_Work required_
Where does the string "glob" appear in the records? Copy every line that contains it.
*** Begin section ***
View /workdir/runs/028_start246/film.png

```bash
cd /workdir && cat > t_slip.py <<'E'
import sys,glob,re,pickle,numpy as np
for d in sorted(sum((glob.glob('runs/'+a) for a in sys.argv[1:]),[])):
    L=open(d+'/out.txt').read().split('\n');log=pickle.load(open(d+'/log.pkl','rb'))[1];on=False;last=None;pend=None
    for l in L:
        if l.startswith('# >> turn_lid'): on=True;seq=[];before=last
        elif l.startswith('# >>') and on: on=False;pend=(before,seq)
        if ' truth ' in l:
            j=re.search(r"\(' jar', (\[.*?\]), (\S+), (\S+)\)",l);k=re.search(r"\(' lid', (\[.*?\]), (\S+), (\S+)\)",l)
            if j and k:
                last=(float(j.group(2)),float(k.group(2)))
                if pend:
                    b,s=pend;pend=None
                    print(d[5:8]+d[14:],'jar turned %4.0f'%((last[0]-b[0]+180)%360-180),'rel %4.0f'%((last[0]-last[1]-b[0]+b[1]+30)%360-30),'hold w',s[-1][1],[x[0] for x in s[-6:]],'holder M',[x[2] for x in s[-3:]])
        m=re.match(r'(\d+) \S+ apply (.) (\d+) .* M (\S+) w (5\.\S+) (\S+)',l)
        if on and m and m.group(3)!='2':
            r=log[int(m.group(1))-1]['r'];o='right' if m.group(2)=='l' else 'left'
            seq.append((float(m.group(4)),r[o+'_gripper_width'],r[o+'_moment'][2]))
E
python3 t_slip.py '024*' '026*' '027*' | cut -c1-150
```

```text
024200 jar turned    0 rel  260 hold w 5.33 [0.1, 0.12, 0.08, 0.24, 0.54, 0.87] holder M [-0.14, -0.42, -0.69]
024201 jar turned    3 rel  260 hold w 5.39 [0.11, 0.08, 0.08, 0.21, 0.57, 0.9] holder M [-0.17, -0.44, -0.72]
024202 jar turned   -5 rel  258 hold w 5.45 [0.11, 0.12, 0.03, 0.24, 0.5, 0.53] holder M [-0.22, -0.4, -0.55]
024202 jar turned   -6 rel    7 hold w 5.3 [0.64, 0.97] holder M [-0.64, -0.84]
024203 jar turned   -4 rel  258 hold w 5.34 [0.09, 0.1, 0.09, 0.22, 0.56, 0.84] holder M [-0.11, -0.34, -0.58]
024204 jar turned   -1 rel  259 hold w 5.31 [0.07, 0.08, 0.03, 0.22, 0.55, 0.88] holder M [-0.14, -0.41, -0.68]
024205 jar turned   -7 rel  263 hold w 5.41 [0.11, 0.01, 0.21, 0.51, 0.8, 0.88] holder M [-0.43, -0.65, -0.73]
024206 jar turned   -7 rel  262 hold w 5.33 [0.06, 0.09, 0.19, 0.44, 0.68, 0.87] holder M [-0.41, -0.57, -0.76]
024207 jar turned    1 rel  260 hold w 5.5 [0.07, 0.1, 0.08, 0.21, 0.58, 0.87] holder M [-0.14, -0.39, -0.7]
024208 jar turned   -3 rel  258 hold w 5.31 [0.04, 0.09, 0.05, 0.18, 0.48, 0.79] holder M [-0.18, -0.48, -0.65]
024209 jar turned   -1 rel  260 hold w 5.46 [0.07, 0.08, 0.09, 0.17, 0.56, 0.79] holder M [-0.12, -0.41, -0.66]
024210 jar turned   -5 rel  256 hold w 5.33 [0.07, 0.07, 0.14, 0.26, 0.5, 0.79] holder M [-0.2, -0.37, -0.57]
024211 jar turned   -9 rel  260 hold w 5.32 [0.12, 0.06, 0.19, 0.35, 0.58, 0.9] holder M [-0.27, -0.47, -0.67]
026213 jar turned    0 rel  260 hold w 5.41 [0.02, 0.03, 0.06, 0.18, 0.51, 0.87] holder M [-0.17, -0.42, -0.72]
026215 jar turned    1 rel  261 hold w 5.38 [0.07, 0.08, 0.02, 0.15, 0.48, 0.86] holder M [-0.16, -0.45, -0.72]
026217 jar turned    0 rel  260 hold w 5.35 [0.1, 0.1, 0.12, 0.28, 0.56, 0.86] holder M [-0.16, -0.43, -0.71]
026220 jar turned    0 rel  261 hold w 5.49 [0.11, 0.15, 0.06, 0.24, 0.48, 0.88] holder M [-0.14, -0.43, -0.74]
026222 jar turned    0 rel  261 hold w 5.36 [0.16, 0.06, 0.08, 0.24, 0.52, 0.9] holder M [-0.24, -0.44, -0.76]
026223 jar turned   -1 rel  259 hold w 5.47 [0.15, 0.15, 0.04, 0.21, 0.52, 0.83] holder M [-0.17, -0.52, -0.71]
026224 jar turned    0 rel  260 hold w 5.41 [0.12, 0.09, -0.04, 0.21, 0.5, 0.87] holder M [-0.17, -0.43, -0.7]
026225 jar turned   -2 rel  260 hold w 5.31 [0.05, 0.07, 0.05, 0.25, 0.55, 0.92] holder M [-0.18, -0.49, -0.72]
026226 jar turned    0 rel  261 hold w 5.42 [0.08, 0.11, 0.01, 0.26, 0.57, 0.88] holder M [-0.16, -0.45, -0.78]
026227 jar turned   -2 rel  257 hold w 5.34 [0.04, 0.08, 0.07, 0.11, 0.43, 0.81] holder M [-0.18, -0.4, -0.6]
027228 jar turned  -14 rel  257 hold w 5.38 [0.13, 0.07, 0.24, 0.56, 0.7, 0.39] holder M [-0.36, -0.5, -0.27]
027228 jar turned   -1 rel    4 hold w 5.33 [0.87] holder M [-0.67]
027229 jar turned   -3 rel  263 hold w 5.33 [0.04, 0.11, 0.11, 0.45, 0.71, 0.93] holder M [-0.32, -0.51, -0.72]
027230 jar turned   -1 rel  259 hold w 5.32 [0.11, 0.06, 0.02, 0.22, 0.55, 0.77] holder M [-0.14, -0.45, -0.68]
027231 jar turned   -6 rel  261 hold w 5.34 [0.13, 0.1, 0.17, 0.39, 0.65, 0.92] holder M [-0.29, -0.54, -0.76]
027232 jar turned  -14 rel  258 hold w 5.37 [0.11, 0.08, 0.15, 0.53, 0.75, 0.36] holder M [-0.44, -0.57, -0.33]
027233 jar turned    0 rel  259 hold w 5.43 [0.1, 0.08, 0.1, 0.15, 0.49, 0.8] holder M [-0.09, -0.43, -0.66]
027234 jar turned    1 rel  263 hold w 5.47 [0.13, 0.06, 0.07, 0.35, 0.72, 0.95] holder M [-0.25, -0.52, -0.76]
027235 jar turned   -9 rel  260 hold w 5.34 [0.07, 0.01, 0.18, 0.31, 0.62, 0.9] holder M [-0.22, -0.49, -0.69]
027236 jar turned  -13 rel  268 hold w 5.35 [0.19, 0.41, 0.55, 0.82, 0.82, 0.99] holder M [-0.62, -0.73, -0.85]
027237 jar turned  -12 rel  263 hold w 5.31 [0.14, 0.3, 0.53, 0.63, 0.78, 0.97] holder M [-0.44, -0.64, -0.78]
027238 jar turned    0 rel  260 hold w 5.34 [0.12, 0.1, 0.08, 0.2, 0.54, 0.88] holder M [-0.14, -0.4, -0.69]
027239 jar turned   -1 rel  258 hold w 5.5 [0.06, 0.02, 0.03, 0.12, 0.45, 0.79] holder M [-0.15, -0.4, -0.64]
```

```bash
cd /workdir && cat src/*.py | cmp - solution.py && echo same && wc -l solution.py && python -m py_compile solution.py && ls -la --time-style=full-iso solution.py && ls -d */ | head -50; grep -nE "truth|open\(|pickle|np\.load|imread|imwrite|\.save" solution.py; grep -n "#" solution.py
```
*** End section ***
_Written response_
import sys,glob,re,pickle,numpy as np
for d in sorted(sum((glob.glob('runs/'+a) for a in sys.argv[1:]),[])):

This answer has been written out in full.